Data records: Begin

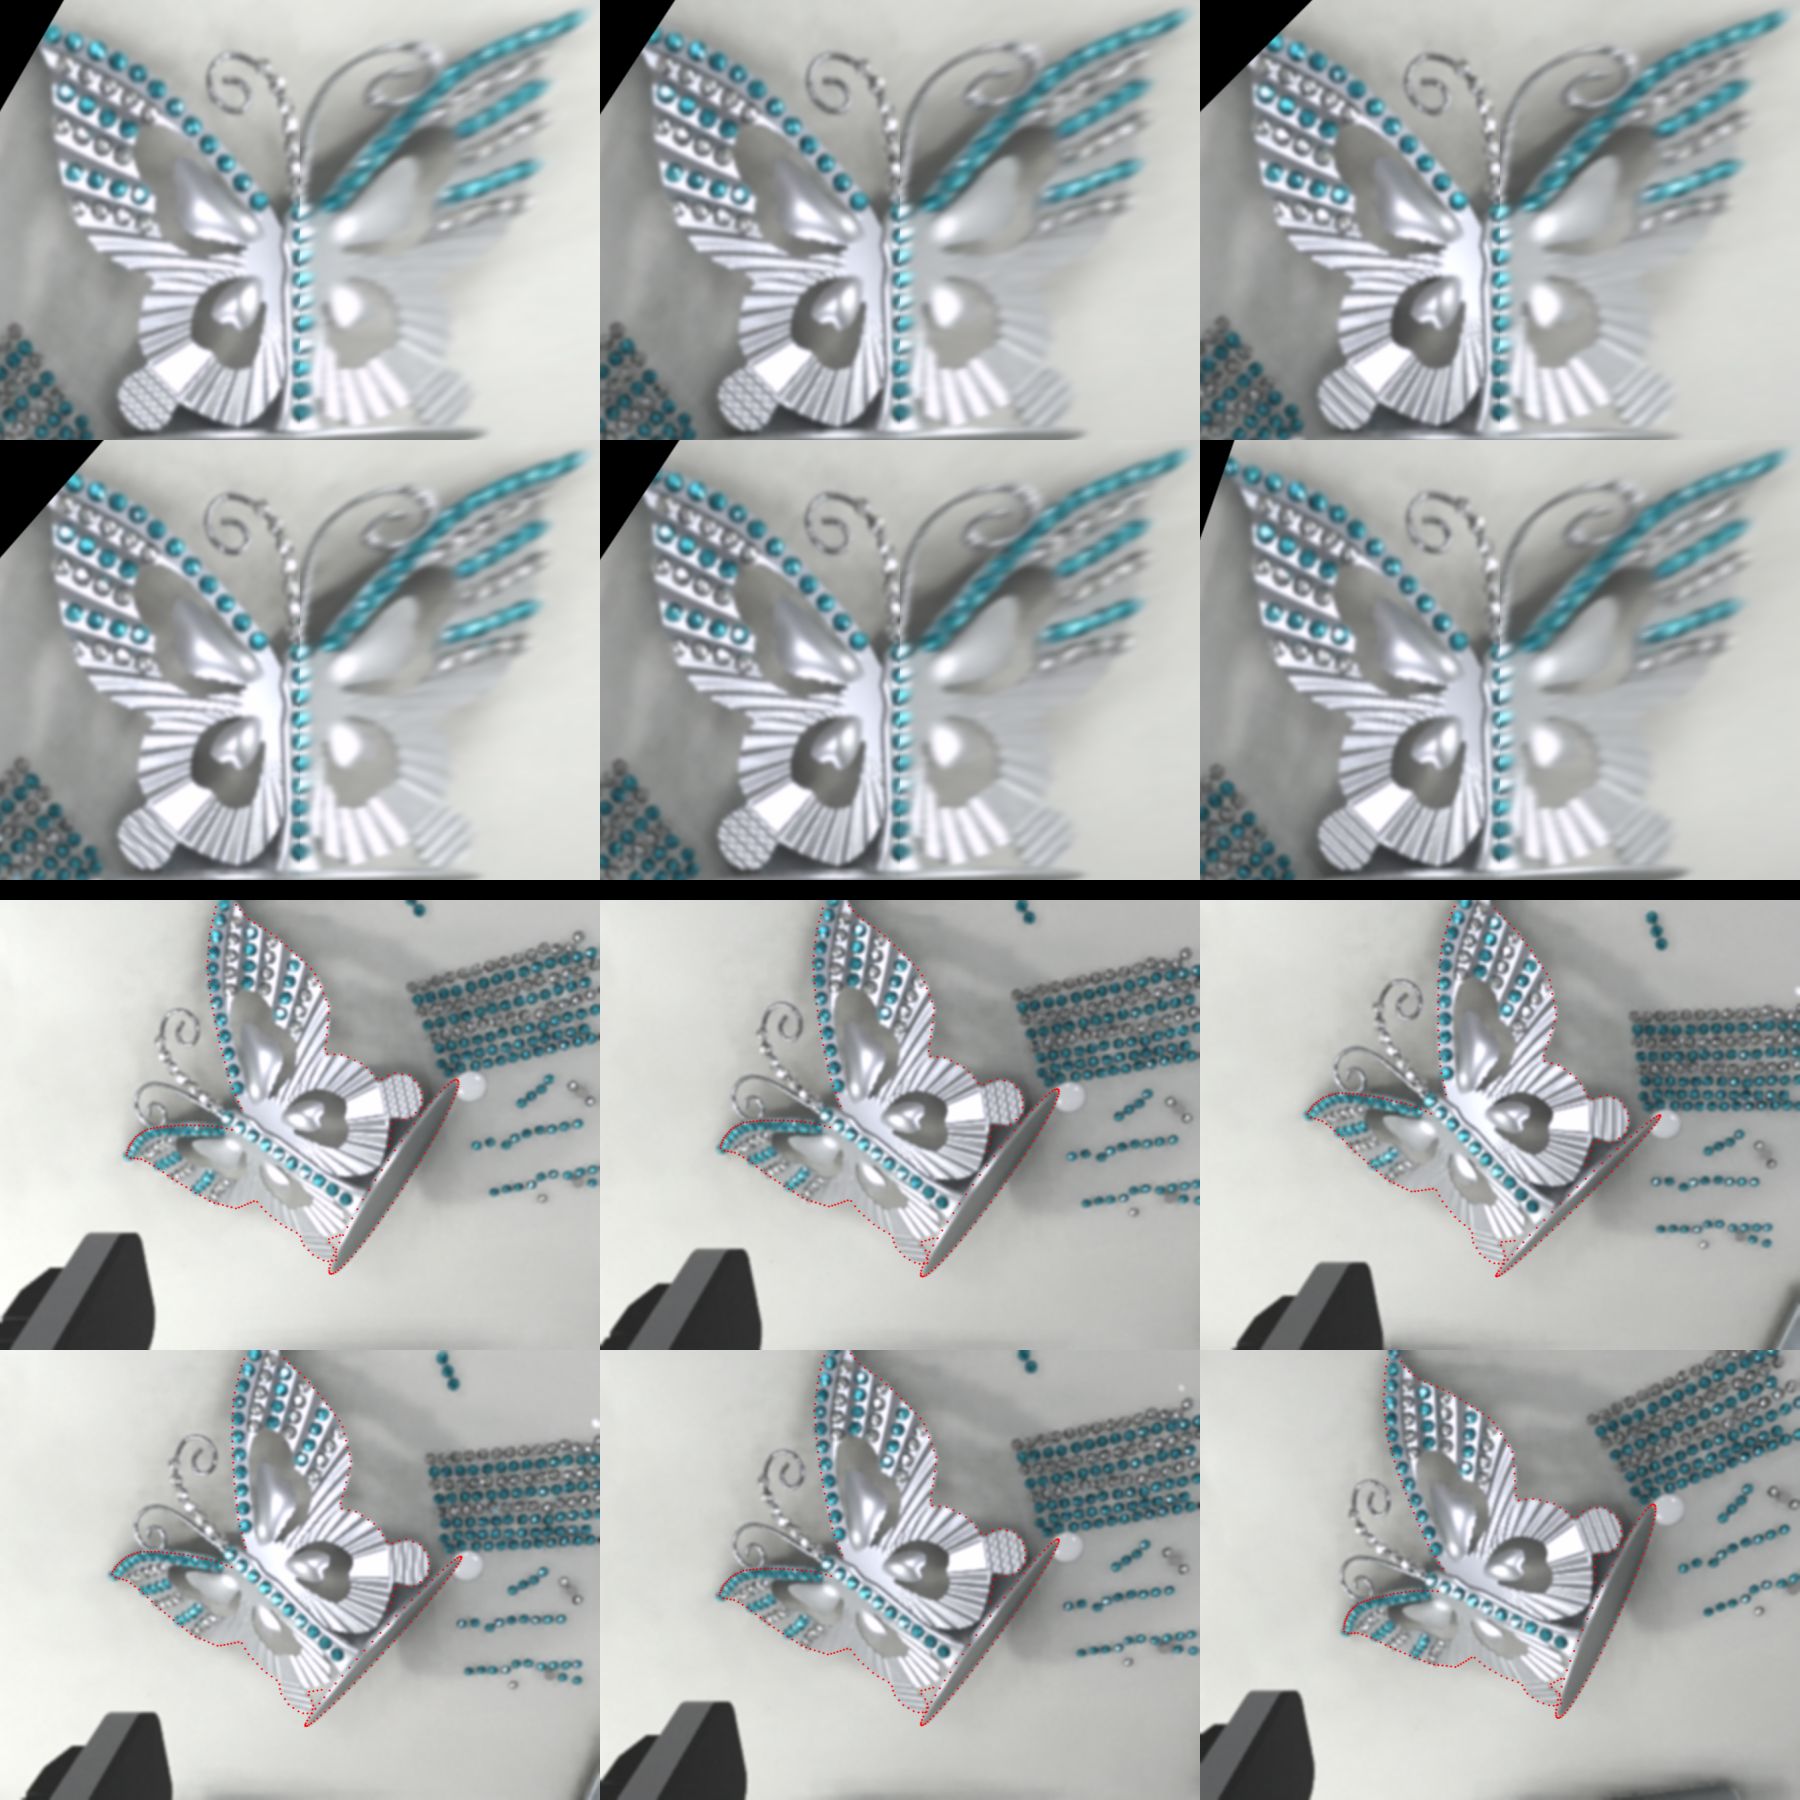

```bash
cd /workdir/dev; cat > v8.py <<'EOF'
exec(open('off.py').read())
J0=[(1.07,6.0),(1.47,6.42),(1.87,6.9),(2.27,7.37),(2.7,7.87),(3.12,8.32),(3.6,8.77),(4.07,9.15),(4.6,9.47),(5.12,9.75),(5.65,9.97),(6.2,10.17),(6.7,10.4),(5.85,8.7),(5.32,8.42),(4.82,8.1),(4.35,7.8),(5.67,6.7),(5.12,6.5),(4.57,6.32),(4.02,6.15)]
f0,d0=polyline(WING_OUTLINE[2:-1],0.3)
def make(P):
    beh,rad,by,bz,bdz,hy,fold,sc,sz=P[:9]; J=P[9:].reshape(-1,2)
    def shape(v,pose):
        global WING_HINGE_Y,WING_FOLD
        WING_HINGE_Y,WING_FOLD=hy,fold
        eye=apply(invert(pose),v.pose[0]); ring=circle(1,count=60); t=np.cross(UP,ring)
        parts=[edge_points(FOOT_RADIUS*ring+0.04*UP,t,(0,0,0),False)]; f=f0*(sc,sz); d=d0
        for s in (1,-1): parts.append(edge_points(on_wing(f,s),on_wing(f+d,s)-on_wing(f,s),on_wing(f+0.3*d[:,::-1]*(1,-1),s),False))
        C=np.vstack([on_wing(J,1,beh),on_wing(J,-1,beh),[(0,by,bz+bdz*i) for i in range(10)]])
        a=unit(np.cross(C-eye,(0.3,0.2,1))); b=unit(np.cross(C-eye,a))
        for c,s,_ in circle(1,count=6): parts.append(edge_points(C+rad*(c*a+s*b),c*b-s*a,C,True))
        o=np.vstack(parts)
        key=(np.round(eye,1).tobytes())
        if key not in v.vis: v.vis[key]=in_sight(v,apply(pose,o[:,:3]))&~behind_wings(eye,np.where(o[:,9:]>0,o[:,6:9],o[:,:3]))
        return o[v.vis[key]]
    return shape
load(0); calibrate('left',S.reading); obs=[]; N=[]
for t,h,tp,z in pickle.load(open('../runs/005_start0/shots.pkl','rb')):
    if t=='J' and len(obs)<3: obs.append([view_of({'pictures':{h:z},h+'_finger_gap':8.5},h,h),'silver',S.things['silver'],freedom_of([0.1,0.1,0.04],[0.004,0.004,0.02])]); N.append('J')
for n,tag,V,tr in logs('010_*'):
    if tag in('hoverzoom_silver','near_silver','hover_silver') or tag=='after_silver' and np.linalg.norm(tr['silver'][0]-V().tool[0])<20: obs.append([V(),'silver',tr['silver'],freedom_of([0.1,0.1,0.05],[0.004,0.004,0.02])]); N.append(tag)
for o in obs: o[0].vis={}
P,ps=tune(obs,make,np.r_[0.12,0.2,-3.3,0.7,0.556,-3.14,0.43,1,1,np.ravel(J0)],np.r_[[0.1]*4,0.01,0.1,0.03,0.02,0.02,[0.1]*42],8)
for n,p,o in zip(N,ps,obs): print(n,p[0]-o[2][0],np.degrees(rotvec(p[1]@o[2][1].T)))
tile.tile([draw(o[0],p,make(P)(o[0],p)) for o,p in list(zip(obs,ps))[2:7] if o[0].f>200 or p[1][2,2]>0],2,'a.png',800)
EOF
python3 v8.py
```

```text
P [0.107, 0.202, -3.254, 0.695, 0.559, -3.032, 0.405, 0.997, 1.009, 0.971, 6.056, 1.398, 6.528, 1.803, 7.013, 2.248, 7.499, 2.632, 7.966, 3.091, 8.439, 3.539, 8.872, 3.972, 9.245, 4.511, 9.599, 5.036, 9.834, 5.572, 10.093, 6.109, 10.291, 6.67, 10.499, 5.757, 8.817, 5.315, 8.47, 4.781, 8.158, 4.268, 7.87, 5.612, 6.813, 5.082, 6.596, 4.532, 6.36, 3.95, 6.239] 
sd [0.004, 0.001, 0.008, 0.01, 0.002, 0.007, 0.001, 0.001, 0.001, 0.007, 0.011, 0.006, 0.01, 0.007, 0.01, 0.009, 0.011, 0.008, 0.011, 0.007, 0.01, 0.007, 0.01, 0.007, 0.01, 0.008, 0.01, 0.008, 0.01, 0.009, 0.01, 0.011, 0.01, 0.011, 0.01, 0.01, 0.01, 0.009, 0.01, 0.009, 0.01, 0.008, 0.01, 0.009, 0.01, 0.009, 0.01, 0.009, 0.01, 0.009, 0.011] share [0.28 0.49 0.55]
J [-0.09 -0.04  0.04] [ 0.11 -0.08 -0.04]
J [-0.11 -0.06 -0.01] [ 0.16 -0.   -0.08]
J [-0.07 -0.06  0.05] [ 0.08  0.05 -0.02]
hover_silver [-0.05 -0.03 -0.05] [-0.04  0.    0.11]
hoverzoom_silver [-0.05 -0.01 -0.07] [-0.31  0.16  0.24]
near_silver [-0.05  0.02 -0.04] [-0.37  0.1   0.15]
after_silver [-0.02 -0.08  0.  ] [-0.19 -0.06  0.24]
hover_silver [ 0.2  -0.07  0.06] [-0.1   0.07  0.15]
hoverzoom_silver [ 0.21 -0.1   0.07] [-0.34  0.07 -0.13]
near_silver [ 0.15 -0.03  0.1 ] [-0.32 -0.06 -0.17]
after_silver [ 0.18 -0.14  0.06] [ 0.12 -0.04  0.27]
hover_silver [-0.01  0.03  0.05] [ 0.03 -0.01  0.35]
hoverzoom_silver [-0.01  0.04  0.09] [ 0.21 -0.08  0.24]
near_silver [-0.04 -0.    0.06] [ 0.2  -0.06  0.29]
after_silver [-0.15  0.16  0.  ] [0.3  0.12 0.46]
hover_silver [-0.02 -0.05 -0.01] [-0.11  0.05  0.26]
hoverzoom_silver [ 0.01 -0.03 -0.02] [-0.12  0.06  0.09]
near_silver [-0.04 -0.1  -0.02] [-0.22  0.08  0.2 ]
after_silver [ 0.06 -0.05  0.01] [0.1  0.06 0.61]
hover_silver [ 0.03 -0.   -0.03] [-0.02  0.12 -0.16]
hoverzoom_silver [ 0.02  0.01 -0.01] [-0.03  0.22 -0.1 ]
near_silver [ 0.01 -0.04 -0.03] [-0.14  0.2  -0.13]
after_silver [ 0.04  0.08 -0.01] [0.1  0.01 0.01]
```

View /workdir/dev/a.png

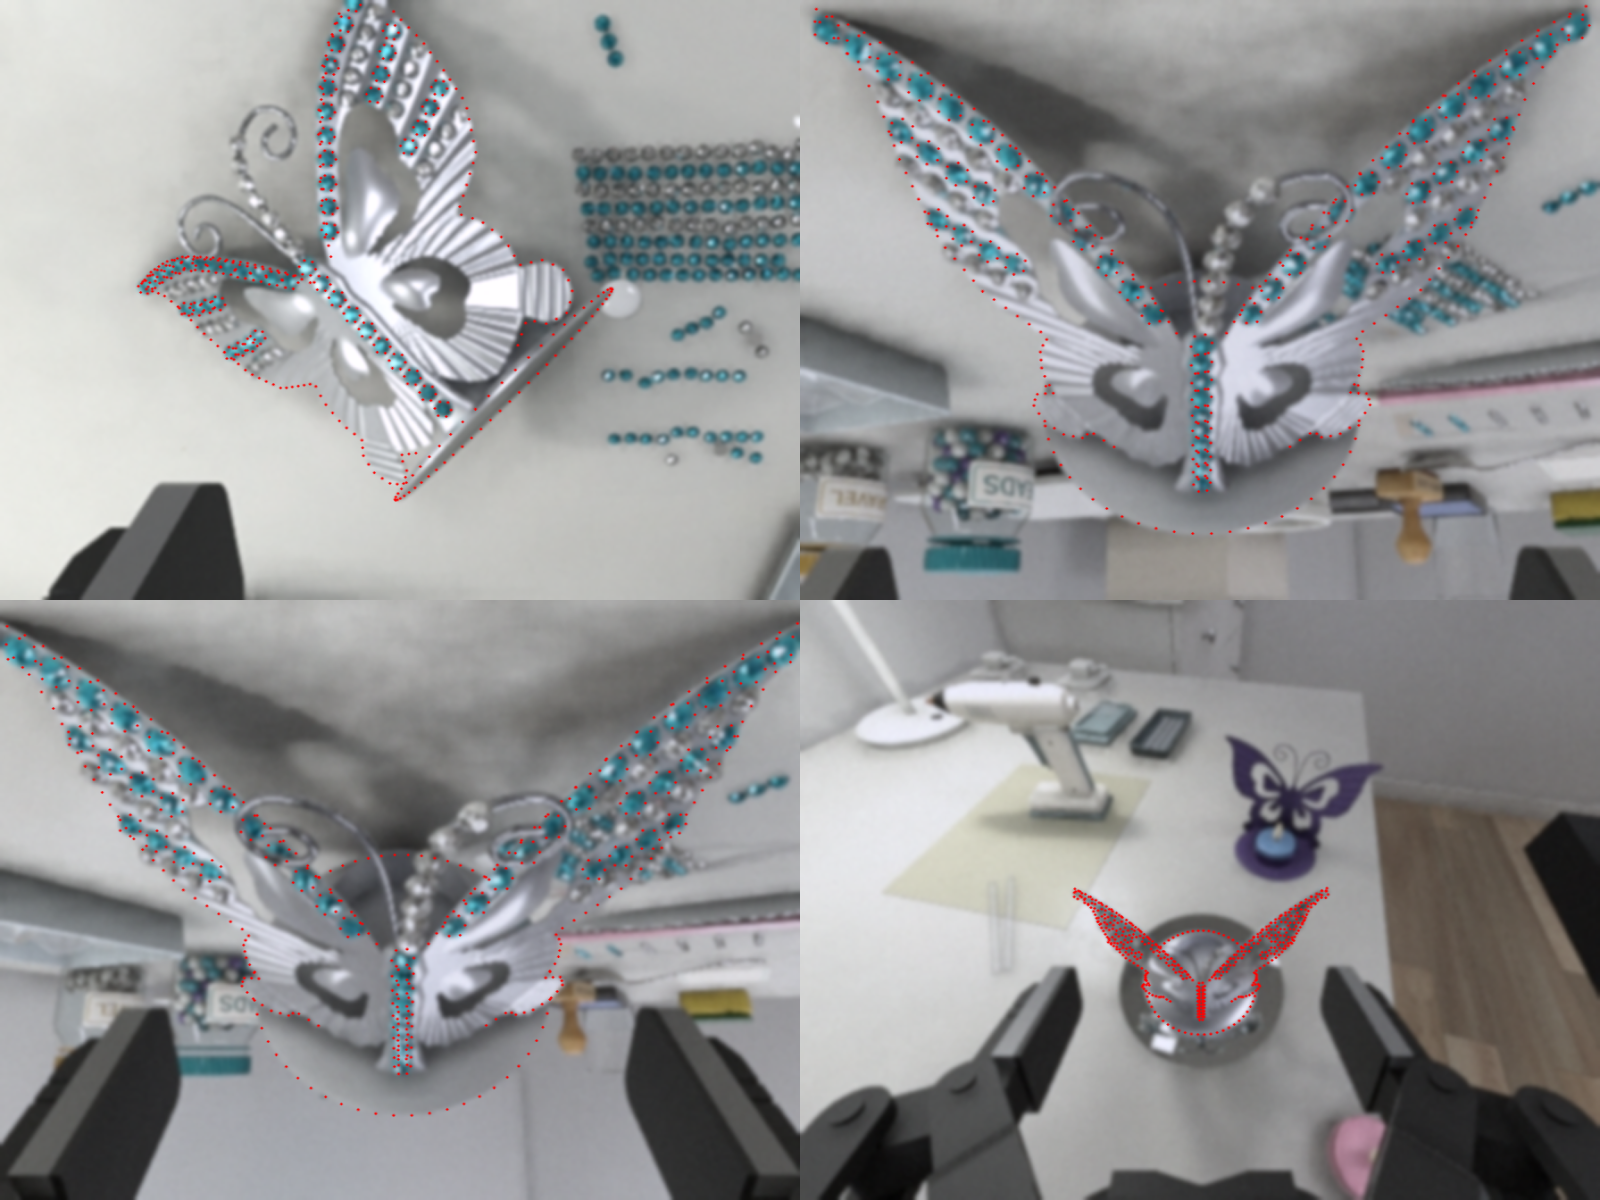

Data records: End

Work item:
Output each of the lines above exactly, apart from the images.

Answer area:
```bash
cd /workdir/dev; cat > v8.py <<'EOF'
exec(open('off.py').read())
J0=[(1.07,6.0),(1.47,6.42),(1.87,6.9),(2.27,7.37),(2.7,7.87),(3.12,8.32),(3.6,8.77),(4.07,9.15),(4.6,9.47),(5.12,9.75),(5.65,9.97),(6.2,10.17),(6.7,10.4),(5.85,8.7),(5.32,8.42),(4.82,8.1),(4.35,7.8),(5.67,6.7),(5.12,6.5),(4.57,6.32),(4.02,6.15)]
f0,d0=polyline(WING_OUTLINE[2:-1],0.3)
def make(P):
    beh,rad,by,bz,bdz,hy,fold,sc,sz=P[:9]; J=P[9:].reshape(-1,2)
    def shape(v,pose):
        global WING_HINGE_Y,WING_FOLD
        WING_HINGE_Y,WING_FOLD=hy,fold
        eye=apply(invert(pose),v.pose[0]); ring=circle(1,count=60); t=np.cross(UP,ring)
        parts=[edge_points(FOOT_RADIUS*ring+0.04*UP,t,(0,0,0),False)]; f=f0*(sc,sz); d=d0
        for s in (1,-1): parts.append(edge_points(on_wing(f,s),on_wing(f+d,s)-on_wing(f,s),on_wing(f+0.3*d[:,::-1]*(1,-1),s),False))
        C=np.vstack([on_wing(J,1,beh),on_wing(J,-1,beh),[(0,by,bz+bdz*i) for i in range(10)]])
        a=unit(np.cross(C-eye,(0.3,0.2,1))); b=unit(np.cross(C-eye,a))
        for c,s,_ in circle(1,count=6): parts.append(edge_points(C+rad*(c*a+s*b),c*b-s*a,C,True))
        o=np.vstack(parts)
        key=(np.round(eye,1).tobytes())
        if key not in v.vis: v.vis[key]=in_sight(v,apply(pose,o[:,:3]))&~behind_wings(eye,np.where(o[:,9:]>0,o[:,6:9],o[:,:3]))
        return o[v.vis[key]]
    return shape
load(0); calibrate('left',S.reading); obs=[]; N=[]
for t,h,tp,z in pickle.load(open('../runs/005_start0/shots.pkl','rb')):
    if t=='J' and len(obs)<3: obs.append([view_of({'pictures':{h:z},h+'_finger_gap':8.5},h,h),'silver',S.things['silver'],freedom_of([0.1,0.1,0.04],[0.004,0.004,0.02])]); N.append('J')
for n,tag,V,tr in logs('010_*'):
    if tag in('hoverzoom_silver','near_silver','hover_silver') or tag=='after_silver' and np.linalg.norm(tr['silver'][0]-V().tool[0])<20: obs.append([V(),'silver',tr['silver'],freedom_of([0.1,0.1,0.05],[0.004,0.004,0.02])]); N.append(tag)
for o in obs: o[0].vis={}
P,ps=tune(obs,make,np.r_[0.12,0.2,-3.3,0.7,0.556,-3.14,0.43,1,1,np.ravel(J0)],np.r_[[0.1]*4,0.01,0.1,0.03,0.02,0.02,[0.1]*42],8)
for n,p,o in zip(N,ps,obs): print(n,p[0]-o[2][0],np.degrees(rotvec(p[1]@o[2][1].T)))
tile.tile([draw(o[0],p,make(P)(o[0],p)) for o,p in list(zip(obs,ps))[2:7] if o[0].f>200 or p[1][2,2]>0],2,'a.png',800)
EOF
python3 v8.py
```

```text
P [0.107, 0.202, -3.254, 0.695, 0.559, -3.032, 0.405, 0.997, 1.009, 0.971, 6.056, 1.398, 6.528, 1.803, 7.013, 2.248, 7.499, 2.632, 7.966, 3.091, 8.439, 3.539, 8.872, 3.972, 9.245, 4.511, 9.599, 5.036, 9.834, 5.572, 10.093, 6.109, 10.291, 6.67, 10.499, 5.757, 8.817, 5.315, 8.47, 4.781, 8.158, 4.268, 7.87, 5.612, 6.813, 5.082, 6.596, 4.532, 6.36, 3.95, 6.239] 
sd [0.004, 0.001, 0.008, 0.01, 0.002, 0.007, 0.001, 0.001, 0.001, 0.007, 0.011, 0.006, 0.01, 0.007, 0.01, 0.009, 0.011, 0.008, 0.011, 0.007, 0.01, 0.007, 0.01, 0.007, 0.01, 0.008, 0.01, 0.008, 0.01, 0.009, 0.01, 0.011, 0.01, 0.011, 0.01, 0.01, 0.01, 0.009, 0.01, 0.009, 0.01, 0.008, 0.01, 0.009, 0.01, 0.009, 0.01, 0.009, 0.01, 0.009, 0.011] share [0.28 0.49 0.55]
J [-0.09 -0.04  0.04] [ 0.11 -0.08 -0.04]
J [-0.11 -0.06 -0.01] [ 0.16 -0.   -0.08]
J [-0.07 -0.06  0.05] [ 0.08  0.05 -0.02]
hover_silver [-0.05 -0.03 -0.05] [-0.04  0.    0.11]
hoverzoom_silver [-0.05 -0.01 -0.07] [-0.31  0.16  0.24]
near_silver [-0.05  0.02 -0.04] [-0.37  0.1   0.15]
after_silver [-0.02 -0.08  0.  ] [-0.19 -0.06  0.24]
hover_silver [ 0.2  -0.07  0.06] [-0.1   0.07  0.15]
hoverzoom_silver [ 0.21 -0.1   0.07] [-0.34  0.07 -0.13]
near_silver [ 0.15 -0.03  0.1 ] [-0.32 -0.06 -0.17]
after_silver [ 0.18 -0.14  0.06] [ 0.12 -0.04  0.27]
hover_silver [-0.01  0.03  0.05] [ 0.03 -0.01  0.35]
hoverzoom_silver [-0.01  0.04  0.09] [ 0.21 -0.08  0.24]
near_silver [-0.04 -0.    0.06] [ 0.2  -0.06  0.29]
after_silver [-0.15  0.16  0.  ] [0.3  0.12 0.46]
hover_silver [-0.02 -0.05 -0.01] [-0.11  0.05  0.26]
hoverzoom_silver [ 0.01 -0.03 -0.02] [-0.12  0.06  0.09]
near_silver [-0.04 -0.1  -0.02] [-0.22  0.08  0.2 ]
after_silver [ 0.06 -0.05  0.01] [0.1  0.06 0.61]
hover_silver [ 0.03 -0.   -0.03] [-0.02  0.12 -0.16]
hoverzoom_silver [ 0.02  0.01 -0.01] [-0.03  0.22 -0.1 ]
near_silver [ 0.01 -0.04 -0.03] [-0.14  0.2  -0.13]
after_silver [ 0.04  0.08 -0.01] [0.1  0.01 0.01]
```

View /workdir/dev/a.png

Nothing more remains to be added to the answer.